Both qualitative and quantitative data are gathered primarily through direct survey distribution to residents of amenitized apartment communities in the United States, with a focus on major metropolitan locations on the East and West Coasts; 131 responses were collected. The financial merits of launching a branded, shared-living apartment community are examined and compared with investment returns of more conventional apartment models.

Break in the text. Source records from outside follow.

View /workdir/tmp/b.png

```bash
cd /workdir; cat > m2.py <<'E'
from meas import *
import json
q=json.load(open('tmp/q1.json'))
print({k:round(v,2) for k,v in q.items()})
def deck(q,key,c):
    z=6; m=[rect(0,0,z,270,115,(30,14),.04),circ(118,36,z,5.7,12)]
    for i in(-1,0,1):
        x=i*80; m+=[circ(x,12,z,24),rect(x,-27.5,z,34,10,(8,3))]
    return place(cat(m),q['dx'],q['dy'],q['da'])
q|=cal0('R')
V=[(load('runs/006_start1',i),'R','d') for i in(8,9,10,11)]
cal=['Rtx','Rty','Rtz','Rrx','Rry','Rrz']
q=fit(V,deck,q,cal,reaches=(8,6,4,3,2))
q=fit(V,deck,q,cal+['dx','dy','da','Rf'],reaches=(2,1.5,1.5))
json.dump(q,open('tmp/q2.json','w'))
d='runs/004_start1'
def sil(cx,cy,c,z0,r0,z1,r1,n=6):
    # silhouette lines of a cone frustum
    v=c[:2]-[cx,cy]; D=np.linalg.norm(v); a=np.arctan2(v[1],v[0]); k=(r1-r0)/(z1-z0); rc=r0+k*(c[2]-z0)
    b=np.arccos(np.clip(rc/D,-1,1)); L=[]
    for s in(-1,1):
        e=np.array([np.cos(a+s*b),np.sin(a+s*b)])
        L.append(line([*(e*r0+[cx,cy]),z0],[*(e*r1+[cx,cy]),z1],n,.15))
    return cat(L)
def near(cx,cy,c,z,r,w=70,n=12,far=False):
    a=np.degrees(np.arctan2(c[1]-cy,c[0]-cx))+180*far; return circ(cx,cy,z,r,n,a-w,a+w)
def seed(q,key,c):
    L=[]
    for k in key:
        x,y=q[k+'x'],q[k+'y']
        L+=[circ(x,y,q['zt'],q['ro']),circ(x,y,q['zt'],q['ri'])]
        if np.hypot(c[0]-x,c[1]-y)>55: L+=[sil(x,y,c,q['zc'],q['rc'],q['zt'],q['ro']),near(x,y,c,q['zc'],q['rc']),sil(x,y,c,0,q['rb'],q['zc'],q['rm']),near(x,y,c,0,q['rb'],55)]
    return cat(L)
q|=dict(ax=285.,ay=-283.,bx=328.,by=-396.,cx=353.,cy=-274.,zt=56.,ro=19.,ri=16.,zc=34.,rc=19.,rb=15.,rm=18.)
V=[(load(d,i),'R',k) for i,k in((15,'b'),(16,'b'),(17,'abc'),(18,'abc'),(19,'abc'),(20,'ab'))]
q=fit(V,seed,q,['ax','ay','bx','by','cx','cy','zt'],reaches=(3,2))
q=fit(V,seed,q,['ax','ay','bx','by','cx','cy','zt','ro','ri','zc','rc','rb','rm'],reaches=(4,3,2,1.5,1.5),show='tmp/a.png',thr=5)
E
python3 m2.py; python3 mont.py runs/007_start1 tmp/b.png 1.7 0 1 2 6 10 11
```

Overall findings suggest that residents desire a stronger sense of community, aren’t finding that sense of community where they live, and are willing to pay an 8.47% premium for the privilege. Generational, sex, income, and geographical deviations are explored throughout. Spatial arrangements and programming techniques are presented that increase the utilization of amenity spaces, stimulating socialization among residents. This research further suggests specific launch locations, amenity space ratios, and building typologies, informed by survey respondents, for its potential implementation. The paper concludes by identifying areas for future investigation.